Porém, quando se analise o rácio da violência doméstica – ou seja, os crimes por ano em função da população residente –, o cenário modifica-se, revelando-se a verdadeira dimensão de um grave problema socio-económico. Com efeito, considerando o número de crimes por mil residentes, o município mais violento é Barrancos: embora tenha um registo de 10 casos em 2023, tal sucedeu numa comunidade com menos de 1.500 habitantes. Se o seu rácio (6,8 casos por mil) fosse o de Portugal, em vez dos 26 mil casos registados a nível nacional, haveria mais de 71 mil. Ou seja, o pequeno município alentejano – conhecido pelas festas com touro de morte –, não é, neste aspecto, um exemplo muito dignificante.

Barrancos não é, contudo, um caso isolado no Alentejo, que se revela, nesta análise, como a região com maior prevalência de violência doméstica, seguindo-se os Açores. Com efeito, no top 10 dos municípios com maior rácio de violência doméstica em Portugal, sete são do Alentejo – Barrancos, Ferreira do Alentejo, Avis, Viana do Alentejo, Alter do Chão, Arronches e Cuba – e três dos Açores – Velas, Lagoa e Ribeira Grande. Nestes municípios, as autoridades policiais registaram no ano passado entre 4,8 e 6,8 crimes por cada mil residentes. Em alguns destes municípios, o crescimento entre 2021 e 2023 foi bastante significativo. Em Velas passou de 1,4 por mil em 2021 para 5,7 em 2023; em Alter do Chão de 1,3 para 5,4 e em Arronches de 1,4 para 5,0.

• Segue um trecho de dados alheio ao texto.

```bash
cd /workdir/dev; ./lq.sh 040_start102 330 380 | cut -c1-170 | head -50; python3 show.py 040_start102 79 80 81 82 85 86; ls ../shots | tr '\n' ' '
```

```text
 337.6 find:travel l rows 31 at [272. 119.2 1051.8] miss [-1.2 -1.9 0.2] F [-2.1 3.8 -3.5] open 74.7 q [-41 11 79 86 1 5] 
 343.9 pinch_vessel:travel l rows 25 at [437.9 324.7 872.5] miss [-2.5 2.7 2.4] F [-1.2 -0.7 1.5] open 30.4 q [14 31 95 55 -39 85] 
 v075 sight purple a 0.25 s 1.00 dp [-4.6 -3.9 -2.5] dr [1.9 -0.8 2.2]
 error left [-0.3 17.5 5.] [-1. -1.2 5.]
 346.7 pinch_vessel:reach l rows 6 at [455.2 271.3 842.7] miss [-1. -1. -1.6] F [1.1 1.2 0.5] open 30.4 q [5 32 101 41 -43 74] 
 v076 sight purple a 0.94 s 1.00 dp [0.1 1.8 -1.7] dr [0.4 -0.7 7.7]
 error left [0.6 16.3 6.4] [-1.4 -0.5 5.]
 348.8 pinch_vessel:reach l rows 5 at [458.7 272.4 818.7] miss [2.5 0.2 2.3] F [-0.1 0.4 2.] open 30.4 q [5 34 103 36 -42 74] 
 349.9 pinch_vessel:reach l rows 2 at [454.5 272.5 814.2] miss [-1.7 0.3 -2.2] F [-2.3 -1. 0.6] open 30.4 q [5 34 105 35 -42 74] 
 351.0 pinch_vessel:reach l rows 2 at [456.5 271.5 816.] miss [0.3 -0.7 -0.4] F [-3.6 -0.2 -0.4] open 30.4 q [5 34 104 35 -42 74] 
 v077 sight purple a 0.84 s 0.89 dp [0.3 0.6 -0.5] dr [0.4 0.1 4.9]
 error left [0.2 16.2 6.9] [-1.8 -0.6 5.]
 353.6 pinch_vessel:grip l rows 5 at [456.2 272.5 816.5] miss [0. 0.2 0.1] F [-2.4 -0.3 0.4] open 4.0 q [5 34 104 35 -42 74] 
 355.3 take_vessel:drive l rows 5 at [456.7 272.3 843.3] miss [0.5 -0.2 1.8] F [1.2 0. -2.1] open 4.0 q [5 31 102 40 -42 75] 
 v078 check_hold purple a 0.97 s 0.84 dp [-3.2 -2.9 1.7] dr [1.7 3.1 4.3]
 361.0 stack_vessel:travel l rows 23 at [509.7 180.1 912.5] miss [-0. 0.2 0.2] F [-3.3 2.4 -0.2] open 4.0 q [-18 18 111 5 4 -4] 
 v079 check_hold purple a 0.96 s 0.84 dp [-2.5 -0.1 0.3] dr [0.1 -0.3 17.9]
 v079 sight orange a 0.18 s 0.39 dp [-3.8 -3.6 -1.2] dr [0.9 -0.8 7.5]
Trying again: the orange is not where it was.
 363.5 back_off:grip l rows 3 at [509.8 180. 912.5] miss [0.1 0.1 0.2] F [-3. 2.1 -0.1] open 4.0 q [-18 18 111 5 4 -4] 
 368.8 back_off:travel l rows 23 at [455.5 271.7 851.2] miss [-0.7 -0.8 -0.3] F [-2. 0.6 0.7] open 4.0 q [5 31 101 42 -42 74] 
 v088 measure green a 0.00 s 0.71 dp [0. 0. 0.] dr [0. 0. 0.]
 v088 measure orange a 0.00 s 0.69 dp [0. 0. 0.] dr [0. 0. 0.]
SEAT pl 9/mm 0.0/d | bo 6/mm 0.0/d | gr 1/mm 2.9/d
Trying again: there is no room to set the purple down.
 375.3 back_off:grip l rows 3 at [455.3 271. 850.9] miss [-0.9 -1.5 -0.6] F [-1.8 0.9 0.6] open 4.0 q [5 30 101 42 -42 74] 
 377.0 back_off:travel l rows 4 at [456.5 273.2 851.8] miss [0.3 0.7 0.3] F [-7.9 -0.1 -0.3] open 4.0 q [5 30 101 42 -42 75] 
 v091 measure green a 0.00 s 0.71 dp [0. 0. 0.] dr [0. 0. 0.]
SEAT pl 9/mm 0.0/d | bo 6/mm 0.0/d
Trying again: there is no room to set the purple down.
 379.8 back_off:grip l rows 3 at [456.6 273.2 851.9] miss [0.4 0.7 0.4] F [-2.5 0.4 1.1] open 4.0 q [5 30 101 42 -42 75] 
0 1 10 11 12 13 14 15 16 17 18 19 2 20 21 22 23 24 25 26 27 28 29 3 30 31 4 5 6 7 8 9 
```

Se considerarmos os 20 municípios com maior violência doméstica, com excepção do Funchal (que tem mais de 100 mil habitantes), todos têm características sobretudo rurais, ganhando também preponderância o Alentejo. Metade destes municípios são alentejanos. No continente, o município do litoral com pior rácio de violência doméstica é Albufeira, com 4,1 crimes por mil residentes, ocupando a 21ª posição.

Barrancos, pequeno município alentejano conhecido pelos touros de morte, apresentou os piores rácios de violência doméstica no ano passado.

No caso da Grande Lisboa, os concelhos da Moita e Barreiro – respectivamente com 3,7 e 3,6 crimes por mil habitantes – são os piores. Já Lisboa e Sintra – que, em termos absolutos lideram a violência doméstica – acabam por descer de posição consideravelmente numa perpectiva de taxa de criminalidade. O município de Sintra ocupa o 48º lugar para o ano passado em termos de rácio, com 3,4 crimes por mil residentes, enquanto Lisboa ocupa a 56ª posição, com 3,2 crimes por mil residentes, ainda acima da média nacional (2,5 por mil).

No Norte – que em termos globais apresenta taxa de violência doméstico inferior à média nacional (2,1 por mil) –, há poucos municípios com rácios superiores a Lisboa, sendo todos de Trás-os-Montes e Alto Douro: Vila Flor (4,3 crimes por mil residentes), São João da Pesqueira (3,8), Freixo de Espada-à-Cinta (3,8), Alfândega da Fé (3,5), Peso da Régua (3,4), Vila Nova de Foz Côa e Torre de Moncorvo (3,3). Os dois principais municípios nortenhos – Porto e Vila Nova de Gaia – apresentaram também rácios mais baixos do que Lisboa: 2,6 e 2,2 por mil residentes.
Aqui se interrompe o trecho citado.